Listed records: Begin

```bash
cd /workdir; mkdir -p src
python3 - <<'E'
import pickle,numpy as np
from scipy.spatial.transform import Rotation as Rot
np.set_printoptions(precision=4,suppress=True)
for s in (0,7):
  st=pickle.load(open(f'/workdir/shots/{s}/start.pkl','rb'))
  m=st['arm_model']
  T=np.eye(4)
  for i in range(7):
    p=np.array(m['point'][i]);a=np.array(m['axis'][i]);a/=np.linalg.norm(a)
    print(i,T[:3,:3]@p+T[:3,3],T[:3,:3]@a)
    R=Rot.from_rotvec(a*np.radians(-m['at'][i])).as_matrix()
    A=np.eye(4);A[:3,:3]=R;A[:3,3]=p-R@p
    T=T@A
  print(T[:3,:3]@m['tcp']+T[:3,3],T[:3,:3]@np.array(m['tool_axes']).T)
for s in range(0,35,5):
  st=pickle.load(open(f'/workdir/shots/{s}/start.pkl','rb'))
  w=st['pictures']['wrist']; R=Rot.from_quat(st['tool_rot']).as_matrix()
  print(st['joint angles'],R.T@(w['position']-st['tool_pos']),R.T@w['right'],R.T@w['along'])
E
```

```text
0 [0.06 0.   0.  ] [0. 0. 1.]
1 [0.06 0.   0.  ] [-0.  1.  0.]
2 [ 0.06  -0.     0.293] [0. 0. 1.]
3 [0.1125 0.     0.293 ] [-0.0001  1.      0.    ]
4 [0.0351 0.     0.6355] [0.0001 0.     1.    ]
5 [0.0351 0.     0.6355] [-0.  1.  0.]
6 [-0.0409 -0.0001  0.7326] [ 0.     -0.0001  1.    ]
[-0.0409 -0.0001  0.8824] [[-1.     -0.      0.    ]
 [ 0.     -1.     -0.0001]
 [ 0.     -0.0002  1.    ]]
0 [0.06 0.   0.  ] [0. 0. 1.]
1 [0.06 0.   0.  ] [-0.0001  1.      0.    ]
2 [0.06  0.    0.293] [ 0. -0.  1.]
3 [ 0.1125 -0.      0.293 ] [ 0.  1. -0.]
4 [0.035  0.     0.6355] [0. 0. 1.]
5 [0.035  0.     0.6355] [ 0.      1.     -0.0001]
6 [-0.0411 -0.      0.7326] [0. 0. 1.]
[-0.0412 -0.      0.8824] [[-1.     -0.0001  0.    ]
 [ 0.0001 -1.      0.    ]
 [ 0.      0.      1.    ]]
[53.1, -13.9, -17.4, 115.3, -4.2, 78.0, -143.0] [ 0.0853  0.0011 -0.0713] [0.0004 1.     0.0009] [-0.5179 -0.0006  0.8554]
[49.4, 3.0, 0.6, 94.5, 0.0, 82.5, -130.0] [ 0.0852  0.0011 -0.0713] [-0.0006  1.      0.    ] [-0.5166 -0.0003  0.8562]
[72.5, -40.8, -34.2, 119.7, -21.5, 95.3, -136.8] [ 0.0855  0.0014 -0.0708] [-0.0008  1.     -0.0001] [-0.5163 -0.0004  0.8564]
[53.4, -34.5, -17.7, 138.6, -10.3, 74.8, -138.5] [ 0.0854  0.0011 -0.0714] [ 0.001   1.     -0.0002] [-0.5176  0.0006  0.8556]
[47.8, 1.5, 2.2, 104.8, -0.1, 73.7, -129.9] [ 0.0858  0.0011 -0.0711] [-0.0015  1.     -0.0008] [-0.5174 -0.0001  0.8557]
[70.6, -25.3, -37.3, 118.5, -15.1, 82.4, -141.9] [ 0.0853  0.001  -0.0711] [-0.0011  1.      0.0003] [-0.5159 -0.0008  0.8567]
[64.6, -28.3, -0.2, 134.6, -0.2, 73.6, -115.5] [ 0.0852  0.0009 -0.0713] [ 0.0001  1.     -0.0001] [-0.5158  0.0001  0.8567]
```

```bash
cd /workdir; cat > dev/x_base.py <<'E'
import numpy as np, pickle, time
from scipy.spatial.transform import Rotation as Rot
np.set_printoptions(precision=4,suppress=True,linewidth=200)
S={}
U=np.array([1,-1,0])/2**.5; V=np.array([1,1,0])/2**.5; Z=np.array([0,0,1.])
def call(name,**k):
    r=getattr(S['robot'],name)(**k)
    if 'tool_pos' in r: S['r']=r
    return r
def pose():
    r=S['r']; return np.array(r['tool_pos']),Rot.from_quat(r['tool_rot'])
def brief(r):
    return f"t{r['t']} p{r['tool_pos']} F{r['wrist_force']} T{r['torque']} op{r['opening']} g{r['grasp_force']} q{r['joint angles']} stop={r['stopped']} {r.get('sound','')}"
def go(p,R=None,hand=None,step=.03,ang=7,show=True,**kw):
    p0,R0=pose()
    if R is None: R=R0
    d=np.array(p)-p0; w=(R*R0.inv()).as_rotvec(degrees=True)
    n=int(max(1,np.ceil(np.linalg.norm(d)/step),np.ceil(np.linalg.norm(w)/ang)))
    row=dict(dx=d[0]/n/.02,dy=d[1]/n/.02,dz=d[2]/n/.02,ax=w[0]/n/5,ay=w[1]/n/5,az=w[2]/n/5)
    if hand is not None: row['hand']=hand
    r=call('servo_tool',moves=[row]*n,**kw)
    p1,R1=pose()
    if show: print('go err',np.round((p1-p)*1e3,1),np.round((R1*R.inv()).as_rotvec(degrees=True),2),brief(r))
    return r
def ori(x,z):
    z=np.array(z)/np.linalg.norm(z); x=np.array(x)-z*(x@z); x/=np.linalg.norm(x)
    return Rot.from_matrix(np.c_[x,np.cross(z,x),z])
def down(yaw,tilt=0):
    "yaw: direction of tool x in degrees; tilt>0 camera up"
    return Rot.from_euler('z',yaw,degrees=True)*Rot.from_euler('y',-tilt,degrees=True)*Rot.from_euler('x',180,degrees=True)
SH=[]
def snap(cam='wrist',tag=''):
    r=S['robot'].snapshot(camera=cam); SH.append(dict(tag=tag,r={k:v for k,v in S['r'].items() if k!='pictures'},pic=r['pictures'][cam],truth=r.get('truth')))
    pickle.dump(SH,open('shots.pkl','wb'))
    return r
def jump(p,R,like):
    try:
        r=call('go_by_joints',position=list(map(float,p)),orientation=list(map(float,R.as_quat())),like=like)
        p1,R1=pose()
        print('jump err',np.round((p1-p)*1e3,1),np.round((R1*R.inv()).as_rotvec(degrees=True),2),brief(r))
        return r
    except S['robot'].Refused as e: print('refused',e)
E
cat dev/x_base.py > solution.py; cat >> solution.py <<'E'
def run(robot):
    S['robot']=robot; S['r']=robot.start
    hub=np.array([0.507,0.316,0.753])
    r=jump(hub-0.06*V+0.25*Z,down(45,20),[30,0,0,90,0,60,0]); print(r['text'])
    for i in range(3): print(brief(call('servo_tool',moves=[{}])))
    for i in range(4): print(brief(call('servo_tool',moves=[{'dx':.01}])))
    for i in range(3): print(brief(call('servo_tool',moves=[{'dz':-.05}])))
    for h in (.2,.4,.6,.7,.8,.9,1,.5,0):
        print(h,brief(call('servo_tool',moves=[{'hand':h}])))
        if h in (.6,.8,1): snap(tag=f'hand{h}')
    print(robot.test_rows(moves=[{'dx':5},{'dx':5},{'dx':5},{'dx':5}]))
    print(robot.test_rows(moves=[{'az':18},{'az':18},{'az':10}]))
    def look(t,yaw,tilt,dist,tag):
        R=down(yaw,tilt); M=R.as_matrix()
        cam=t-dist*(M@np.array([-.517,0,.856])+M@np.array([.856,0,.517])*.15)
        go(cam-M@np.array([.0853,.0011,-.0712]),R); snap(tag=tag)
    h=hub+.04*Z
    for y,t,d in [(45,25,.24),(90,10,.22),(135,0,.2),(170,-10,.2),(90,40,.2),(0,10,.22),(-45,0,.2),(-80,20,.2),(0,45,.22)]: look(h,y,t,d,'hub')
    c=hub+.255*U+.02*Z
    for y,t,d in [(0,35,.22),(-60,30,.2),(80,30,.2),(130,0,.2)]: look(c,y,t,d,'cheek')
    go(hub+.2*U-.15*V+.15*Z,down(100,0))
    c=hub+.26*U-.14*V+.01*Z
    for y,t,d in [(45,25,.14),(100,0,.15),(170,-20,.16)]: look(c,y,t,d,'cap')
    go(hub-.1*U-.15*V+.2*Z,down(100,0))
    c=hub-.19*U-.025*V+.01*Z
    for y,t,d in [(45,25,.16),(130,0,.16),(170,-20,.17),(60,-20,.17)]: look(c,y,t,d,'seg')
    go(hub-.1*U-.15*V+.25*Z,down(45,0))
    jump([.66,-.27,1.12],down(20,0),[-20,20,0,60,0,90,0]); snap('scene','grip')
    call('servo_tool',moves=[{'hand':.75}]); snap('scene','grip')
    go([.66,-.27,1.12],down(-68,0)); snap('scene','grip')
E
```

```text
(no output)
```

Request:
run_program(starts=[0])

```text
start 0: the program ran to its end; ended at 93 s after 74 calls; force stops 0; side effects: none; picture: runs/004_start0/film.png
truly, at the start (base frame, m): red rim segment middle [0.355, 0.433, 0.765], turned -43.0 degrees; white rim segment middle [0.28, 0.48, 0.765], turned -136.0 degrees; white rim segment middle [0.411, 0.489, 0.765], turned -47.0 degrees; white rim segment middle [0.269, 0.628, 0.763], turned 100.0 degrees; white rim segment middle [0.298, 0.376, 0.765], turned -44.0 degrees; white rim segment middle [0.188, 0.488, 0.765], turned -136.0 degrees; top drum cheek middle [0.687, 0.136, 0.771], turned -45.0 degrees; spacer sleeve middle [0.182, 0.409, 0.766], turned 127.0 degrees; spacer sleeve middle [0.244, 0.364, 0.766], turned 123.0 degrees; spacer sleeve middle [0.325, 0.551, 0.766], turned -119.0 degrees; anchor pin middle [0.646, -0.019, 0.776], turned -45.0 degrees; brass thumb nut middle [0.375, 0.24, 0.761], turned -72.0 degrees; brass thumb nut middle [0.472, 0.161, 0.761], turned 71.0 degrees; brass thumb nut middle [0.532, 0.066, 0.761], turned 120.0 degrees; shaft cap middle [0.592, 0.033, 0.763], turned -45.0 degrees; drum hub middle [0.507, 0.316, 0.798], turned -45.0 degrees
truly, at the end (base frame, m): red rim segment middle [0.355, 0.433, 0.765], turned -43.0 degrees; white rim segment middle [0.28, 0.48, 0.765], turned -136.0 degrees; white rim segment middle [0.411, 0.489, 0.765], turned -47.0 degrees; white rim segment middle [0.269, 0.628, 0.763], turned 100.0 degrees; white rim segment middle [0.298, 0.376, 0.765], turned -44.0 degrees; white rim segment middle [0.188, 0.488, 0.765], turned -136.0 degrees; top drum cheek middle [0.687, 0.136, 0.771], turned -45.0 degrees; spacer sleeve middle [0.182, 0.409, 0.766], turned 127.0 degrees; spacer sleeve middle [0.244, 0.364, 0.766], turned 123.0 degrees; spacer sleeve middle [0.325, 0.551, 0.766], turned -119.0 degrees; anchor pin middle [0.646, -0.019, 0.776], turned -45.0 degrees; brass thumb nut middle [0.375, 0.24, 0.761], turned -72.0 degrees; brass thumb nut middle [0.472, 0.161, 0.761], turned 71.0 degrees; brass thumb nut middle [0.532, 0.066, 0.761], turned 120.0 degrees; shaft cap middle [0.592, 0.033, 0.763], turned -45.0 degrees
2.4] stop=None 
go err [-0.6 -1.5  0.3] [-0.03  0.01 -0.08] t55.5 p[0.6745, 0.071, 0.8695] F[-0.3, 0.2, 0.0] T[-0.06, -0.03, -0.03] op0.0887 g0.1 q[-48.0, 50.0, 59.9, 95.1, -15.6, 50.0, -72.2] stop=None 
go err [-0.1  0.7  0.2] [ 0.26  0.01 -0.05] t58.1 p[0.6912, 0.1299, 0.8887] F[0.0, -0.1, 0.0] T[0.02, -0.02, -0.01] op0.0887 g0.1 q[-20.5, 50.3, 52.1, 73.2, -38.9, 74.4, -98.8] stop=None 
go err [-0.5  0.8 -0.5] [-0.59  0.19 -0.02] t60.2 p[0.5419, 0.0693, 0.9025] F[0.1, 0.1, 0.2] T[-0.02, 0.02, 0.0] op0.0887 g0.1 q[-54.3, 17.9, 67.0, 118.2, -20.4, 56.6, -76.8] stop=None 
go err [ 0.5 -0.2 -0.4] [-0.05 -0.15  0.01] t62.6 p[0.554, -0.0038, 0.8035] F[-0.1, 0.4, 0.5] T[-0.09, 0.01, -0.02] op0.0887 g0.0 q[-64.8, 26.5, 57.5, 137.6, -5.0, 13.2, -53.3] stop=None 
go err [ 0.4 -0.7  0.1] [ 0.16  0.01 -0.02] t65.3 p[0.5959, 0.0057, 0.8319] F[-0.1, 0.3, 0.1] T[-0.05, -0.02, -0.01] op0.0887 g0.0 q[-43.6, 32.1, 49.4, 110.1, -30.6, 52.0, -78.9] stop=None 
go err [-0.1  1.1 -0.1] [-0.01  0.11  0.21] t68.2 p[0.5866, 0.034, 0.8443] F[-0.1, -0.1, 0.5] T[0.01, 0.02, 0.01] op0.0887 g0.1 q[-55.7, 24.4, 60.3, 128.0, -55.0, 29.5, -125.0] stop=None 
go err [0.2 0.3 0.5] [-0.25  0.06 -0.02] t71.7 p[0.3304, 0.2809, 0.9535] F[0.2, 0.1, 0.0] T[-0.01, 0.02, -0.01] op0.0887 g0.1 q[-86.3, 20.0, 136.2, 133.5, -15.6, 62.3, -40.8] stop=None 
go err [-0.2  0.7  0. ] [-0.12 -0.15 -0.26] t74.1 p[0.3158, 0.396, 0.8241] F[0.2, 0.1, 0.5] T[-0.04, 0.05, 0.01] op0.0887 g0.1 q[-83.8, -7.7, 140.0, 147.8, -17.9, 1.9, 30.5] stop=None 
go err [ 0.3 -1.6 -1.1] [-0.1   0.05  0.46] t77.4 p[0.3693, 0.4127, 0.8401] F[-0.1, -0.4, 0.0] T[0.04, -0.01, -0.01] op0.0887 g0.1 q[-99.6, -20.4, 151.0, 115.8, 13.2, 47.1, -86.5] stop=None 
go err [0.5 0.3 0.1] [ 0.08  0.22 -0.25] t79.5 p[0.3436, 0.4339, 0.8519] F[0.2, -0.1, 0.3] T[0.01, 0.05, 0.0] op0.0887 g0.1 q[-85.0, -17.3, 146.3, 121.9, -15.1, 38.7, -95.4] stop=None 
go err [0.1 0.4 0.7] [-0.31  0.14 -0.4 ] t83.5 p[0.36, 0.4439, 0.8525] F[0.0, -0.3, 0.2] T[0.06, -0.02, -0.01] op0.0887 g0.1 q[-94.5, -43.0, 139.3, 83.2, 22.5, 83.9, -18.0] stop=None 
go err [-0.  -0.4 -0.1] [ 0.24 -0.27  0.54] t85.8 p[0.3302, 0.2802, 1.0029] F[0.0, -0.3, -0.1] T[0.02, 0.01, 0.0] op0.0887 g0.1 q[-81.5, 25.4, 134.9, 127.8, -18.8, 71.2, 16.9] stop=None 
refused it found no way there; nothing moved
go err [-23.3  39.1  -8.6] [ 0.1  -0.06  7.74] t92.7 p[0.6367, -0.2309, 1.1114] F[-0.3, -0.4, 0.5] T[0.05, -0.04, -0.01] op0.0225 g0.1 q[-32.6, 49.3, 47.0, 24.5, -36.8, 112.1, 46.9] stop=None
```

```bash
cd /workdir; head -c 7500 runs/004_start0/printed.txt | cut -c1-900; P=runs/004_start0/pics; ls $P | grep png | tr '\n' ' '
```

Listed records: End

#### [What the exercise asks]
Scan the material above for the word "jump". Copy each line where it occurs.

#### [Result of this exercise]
def jump(p,R,like):
        print('jump err',np.round((p1-p)*1e3,1),np.round((R1*R.inv()).as_rotvec(degrees=True),2),brief(r))
    r=jump(hub-0.06*V+0.25*Z,down(45,20),[30,0,0,90,0,60,0]); print(r['text'])
    jump([.66,-.27,1.12],down(20,0),[-20,20,0,60,0,90,0]); snap('scene','grip')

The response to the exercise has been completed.